Where Rebind goes further is input-level automation: anything that requires hardware-accurate timing, standard USB HID output from real hardware, or independence from the host OS. AutoHotkey runs on Windows and depends on Windows. Rebind's scripting engine is peripheral-agnostic, cross-platform (Windows, macOS, Linux), and hardware-isolated.

Rebind also uses Luau rather than AutoHotkey's custom syntax, which gives you real type safety, coroutines, a familiar standard library, and a language that transfers to other contexts.

Versus G Hub, Synapse, iCUE, and SteelSeries GG

Peripheral software macros have an additional constraint: they only work with the vendor's hardware. Your Logitech macros live in G Hub and only execute when a Logitech device is in use. If you switch to a Razer mouse, you start over in Synapse. If you ever use a mix of brands — a Logitech keyboard and a Razer mouse, for example — you're managing two separate macro ecosystems simultaneously.

Rebind works with any USB input device.
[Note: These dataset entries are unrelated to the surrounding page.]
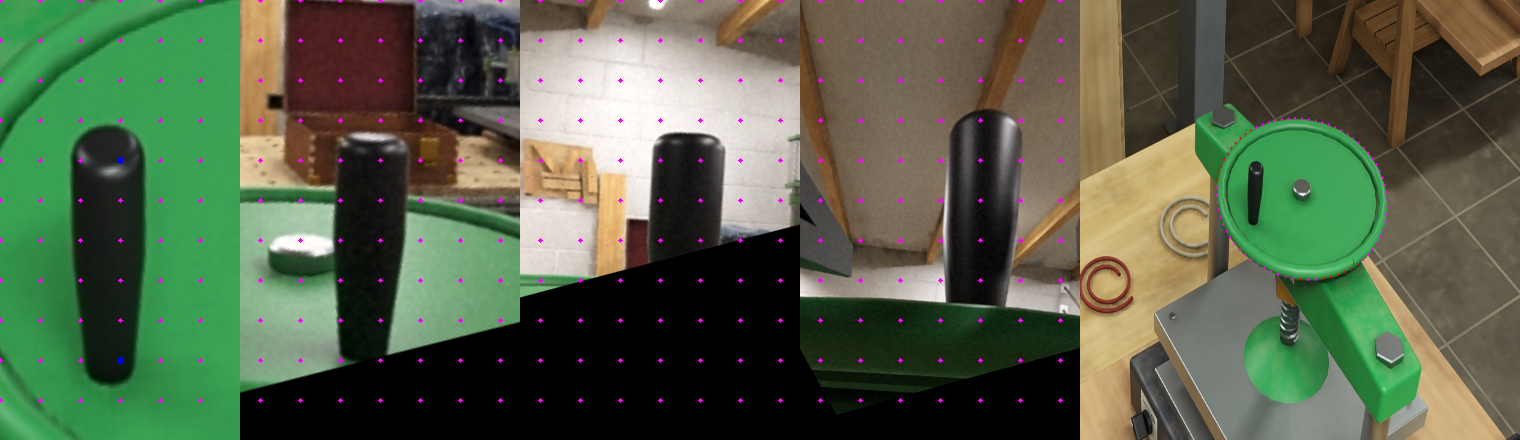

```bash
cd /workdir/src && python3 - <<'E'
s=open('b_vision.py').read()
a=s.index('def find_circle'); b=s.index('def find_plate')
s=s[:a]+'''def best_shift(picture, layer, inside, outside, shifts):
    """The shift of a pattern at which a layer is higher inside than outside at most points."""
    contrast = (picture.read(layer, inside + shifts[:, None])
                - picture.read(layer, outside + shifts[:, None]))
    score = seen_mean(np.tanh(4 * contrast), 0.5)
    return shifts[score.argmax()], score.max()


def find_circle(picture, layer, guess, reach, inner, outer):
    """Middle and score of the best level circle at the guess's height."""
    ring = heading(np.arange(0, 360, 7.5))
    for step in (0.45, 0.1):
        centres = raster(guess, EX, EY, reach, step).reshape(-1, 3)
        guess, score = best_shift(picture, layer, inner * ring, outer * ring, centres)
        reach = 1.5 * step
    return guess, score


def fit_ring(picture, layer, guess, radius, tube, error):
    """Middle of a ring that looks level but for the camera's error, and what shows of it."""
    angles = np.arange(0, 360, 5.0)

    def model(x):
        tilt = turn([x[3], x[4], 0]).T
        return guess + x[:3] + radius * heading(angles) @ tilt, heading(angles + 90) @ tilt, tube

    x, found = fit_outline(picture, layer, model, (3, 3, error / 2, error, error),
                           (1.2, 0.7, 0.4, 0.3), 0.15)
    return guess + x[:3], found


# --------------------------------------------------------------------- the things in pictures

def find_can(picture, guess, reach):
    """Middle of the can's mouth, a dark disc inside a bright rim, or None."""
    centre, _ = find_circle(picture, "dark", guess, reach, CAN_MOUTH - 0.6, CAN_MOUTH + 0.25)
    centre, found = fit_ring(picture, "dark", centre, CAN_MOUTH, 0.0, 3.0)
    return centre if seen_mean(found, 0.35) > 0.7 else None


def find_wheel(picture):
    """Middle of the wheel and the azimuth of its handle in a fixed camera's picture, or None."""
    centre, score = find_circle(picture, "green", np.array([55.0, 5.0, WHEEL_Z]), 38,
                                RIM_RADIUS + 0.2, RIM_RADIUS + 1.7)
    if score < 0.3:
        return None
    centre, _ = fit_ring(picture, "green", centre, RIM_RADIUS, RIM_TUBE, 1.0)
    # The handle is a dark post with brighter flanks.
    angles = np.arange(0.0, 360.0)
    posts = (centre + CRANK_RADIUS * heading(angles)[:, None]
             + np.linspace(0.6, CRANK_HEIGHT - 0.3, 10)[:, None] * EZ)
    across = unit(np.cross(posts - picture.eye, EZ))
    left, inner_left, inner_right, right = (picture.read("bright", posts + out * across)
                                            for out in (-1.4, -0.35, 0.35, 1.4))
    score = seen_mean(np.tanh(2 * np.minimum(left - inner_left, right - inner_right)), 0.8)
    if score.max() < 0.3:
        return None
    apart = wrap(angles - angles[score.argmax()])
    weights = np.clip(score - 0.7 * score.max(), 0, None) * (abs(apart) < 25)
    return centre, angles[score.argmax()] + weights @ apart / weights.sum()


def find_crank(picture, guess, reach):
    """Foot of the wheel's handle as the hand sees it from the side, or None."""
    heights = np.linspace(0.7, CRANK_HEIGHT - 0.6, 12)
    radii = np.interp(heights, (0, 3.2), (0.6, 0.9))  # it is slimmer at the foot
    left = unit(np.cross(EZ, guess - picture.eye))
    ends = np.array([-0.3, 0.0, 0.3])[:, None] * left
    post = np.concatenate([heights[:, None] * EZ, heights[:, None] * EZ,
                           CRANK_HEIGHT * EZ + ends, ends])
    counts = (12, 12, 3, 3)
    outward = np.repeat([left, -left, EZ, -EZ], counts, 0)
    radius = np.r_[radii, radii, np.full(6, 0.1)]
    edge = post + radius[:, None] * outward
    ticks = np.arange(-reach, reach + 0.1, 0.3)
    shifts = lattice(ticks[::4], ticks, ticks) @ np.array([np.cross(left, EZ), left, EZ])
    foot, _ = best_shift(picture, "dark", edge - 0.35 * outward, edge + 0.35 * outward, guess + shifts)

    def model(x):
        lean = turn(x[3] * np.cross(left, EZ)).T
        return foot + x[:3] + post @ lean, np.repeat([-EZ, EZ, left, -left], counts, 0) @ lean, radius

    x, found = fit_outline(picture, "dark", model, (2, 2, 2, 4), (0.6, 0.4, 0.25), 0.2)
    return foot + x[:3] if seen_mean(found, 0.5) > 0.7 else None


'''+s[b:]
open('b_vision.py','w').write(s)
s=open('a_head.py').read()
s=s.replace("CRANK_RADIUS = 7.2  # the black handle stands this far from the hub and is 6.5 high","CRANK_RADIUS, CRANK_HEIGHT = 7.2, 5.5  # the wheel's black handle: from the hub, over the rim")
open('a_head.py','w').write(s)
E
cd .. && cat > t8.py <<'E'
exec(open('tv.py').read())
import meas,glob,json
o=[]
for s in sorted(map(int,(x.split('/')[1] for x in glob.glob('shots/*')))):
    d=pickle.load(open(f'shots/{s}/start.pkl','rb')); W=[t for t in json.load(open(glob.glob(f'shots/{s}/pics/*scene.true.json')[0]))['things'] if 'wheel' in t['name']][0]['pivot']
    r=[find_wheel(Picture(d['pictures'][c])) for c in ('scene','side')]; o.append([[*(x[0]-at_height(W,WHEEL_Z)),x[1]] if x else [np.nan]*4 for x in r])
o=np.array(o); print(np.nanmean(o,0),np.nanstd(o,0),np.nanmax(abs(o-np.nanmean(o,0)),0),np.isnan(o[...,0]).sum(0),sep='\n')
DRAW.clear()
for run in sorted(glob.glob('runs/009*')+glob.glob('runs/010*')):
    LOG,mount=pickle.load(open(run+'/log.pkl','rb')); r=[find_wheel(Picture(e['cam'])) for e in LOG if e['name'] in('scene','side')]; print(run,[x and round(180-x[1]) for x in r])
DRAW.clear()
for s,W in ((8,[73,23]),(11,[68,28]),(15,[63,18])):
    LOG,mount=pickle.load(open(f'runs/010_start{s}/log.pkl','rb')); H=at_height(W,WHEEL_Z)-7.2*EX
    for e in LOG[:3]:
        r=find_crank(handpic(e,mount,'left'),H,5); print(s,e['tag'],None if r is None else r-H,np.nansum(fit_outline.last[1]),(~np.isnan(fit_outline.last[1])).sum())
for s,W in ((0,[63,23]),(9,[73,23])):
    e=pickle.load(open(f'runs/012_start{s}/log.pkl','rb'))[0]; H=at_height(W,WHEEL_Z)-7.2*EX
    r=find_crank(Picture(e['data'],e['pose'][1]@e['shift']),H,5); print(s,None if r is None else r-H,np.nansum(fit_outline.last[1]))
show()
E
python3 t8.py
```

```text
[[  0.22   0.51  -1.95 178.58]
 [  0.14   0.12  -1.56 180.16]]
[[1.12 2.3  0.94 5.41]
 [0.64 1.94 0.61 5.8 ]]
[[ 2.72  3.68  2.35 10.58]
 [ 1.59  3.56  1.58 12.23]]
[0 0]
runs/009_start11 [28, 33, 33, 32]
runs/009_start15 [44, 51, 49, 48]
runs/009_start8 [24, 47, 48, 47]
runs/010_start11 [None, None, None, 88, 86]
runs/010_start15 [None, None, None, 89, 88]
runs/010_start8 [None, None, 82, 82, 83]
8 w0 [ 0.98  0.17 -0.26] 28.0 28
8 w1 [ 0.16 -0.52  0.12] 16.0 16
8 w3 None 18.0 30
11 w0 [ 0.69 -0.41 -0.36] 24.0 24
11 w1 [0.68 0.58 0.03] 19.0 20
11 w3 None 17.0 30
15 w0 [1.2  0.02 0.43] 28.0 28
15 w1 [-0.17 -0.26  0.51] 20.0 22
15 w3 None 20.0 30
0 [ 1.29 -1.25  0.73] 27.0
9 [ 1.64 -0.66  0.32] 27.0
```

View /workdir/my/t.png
Plug in whatever mouse and keyboard you already own, attach them through the Rebind UI, and they immediately gain the full capabilities of the scripting SDK. When your hardware changes, your scripts don't. The automation belongs to you, not to a hardware vendor.

What they have in common

All of these tools, including Rebind, are trying to give you more control over your input devices. If your needs are modest — a few hotkeys, some text expansion, a key remap — any of these tools will work. The choice matters when:

  • You need sub-millisecond timing precision
  • You need standard USB HID output from real hardware
  • You're using a mix of hardware brands or expect to change hardware in the future
  • You want a full programming language with real control flow and async capabilities, not a sequence recorder

That's the space Rebind is designed for.